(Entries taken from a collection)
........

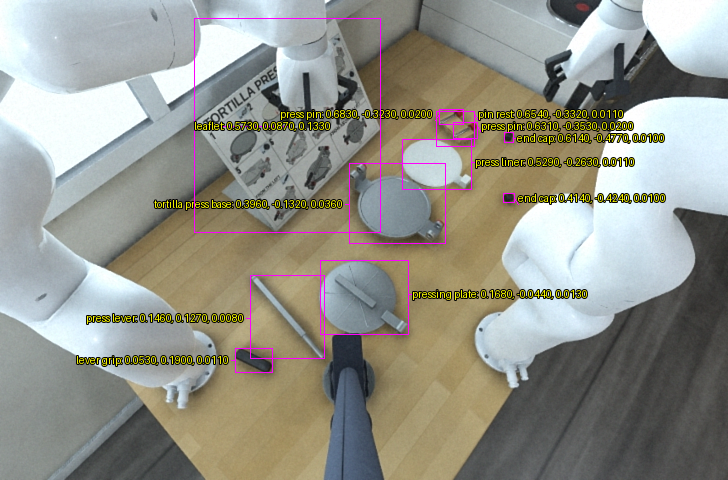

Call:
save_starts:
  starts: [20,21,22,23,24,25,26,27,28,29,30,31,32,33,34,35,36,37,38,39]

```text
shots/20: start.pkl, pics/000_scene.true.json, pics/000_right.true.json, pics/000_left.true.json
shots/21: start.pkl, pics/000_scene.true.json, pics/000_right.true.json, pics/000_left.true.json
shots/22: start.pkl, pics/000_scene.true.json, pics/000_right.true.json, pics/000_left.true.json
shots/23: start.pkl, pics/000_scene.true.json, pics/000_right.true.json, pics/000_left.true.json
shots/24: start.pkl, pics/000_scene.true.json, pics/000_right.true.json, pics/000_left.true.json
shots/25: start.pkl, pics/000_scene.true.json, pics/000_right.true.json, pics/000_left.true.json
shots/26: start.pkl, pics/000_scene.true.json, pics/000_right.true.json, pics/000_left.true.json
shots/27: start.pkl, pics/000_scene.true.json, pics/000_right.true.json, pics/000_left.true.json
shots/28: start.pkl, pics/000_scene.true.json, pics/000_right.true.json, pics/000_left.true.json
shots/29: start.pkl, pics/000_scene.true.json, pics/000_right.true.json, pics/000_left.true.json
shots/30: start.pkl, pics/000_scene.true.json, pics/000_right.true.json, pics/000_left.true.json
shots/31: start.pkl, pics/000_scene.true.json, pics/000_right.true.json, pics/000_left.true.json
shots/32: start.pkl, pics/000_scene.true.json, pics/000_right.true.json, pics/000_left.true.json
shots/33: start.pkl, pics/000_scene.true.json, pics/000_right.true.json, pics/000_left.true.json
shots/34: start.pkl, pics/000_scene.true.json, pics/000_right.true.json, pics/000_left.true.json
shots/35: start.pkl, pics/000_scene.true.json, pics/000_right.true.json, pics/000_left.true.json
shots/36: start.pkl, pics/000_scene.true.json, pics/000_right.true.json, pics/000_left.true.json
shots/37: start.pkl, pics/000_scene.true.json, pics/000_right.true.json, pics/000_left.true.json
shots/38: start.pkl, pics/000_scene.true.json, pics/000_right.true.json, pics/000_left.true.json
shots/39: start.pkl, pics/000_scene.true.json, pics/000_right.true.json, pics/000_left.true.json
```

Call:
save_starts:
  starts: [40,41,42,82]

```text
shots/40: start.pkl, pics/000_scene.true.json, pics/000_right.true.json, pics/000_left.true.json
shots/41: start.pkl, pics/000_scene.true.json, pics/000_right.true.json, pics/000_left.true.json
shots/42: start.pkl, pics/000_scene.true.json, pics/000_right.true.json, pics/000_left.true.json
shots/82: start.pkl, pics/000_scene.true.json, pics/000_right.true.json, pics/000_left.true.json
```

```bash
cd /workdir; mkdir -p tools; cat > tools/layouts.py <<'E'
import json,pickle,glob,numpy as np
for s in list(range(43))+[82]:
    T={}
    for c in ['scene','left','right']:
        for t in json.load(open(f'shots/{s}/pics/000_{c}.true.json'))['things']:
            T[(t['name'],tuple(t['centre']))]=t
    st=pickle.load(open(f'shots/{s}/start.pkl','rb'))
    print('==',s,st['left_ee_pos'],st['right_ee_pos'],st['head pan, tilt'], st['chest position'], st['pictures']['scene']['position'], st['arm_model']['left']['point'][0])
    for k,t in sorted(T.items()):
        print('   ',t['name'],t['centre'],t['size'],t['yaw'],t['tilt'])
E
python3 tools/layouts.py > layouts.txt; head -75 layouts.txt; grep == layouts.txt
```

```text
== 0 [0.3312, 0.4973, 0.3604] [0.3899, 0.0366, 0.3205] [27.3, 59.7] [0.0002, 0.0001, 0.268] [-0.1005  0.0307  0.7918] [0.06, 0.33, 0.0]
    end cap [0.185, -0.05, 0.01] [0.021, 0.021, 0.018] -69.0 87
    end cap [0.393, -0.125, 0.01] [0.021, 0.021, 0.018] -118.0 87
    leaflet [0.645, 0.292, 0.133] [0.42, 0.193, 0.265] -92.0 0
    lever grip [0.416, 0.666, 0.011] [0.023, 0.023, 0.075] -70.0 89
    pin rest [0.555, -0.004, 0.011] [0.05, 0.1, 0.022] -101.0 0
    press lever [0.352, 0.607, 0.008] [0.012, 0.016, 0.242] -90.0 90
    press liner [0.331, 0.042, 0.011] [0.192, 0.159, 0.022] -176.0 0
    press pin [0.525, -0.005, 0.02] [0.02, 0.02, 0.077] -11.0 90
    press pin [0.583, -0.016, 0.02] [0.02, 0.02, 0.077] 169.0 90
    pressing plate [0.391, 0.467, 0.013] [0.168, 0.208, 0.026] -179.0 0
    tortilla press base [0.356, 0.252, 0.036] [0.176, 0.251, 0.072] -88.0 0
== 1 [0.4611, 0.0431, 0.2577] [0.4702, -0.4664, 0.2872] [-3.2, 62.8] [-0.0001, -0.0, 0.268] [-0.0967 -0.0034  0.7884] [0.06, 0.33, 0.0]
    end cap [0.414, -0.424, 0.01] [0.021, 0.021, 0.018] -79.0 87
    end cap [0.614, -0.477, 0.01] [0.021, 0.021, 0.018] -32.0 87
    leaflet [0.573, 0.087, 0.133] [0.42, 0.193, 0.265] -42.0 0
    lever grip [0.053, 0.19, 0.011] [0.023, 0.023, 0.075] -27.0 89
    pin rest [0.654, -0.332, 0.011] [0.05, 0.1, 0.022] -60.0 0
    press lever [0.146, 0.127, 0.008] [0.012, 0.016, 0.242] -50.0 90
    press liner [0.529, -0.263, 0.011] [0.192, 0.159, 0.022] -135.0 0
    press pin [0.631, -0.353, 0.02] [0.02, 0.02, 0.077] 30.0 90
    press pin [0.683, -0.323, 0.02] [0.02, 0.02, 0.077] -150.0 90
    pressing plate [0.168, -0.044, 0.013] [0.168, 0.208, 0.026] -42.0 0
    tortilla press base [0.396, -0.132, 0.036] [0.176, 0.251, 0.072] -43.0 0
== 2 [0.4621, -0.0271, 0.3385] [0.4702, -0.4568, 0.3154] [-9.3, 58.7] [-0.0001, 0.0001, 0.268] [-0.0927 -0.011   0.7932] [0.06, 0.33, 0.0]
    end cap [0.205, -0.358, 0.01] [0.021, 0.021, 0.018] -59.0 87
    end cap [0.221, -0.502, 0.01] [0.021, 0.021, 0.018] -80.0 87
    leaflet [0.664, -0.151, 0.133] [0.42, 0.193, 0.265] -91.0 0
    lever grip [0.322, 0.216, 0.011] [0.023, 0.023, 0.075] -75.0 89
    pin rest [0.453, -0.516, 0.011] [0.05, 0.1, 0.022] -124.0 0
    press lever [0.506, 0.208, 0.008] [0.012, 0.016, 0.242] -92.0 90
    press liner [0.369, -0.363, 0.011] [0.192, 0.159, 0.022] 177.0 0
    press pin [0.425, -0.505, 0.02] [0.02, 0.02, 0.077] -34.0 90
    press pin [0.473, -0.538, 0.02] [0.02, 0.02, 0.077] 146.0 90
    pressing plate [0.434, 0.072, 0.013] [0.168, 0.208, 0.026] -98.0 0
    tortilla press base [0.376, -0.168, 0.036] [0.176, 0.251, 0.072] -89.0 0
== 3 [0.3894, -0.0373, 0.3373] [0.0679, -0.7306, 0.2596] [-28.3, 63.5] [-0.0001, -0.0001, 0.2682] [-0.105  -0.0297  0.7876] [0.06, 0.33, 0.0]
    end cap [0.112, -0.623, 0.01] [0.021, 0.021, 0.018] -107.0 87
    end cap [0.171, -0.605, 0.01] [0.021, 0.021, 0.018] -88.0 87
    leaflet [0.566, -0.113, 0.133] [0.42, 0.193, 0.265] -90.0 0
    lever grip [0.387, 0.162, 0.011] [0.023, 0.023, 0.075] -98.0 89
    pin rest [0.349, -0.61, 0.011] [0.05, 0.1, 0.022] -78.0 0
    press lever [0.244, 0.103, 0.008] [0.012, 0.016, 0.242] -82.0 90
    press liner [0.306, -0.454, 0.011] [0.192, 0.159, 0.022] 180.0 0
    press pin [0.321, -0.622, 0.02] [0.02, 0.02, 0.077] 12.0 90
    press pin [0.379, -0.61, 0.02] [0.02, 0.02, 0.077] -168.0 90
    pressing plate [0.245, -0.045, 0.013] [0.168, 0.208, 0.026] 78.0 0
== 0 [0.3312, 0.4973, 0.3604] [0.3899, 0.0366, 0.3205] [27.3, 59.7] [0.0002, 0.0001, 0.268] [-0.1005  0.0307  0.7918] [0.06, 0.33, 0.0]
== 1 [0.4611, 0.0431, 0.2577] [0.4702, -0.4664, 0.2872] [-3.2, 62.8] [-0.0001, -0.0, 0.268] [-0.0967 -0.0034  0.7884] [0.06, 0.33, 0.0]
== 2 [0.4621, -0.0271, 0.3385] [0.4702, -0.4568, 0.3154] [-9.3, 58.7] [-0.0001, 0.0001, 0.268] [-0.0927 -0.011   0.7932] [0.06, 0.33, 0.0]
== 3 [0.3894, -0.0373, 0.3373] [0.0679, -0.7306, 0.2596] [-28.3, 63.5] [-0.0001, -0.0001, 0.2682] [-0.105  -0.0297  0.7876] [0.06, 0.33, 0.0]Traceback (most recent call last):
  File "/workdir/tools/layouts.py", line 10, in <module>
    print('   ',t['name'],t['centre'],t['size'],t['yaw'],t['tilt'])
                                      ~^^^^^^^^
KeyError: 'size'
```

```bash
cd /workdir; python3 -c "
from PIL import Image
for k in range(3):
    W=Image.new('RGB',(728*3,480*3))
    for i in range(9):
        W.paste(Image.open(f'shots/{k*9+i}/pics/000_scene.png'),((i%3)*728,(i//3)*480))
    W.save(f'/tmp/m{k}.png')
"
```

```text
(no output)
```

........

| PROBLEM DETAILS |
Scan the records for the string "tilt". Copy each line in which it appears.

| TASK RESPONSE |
    print('==',s,st['left_ee_pos'],st['right_ee_pos'],st['head pan, tilt'], st['chest position'], st['pictures']['scene']['position'], st['arm_model']['left']['point'][0])
        print('   ',t['name'],t['centre'],t['size'],t['yaw'],t['tilt'])
    print('   ',t['name'],t['centre'],t['size'],t['yaw'],t['tilt'])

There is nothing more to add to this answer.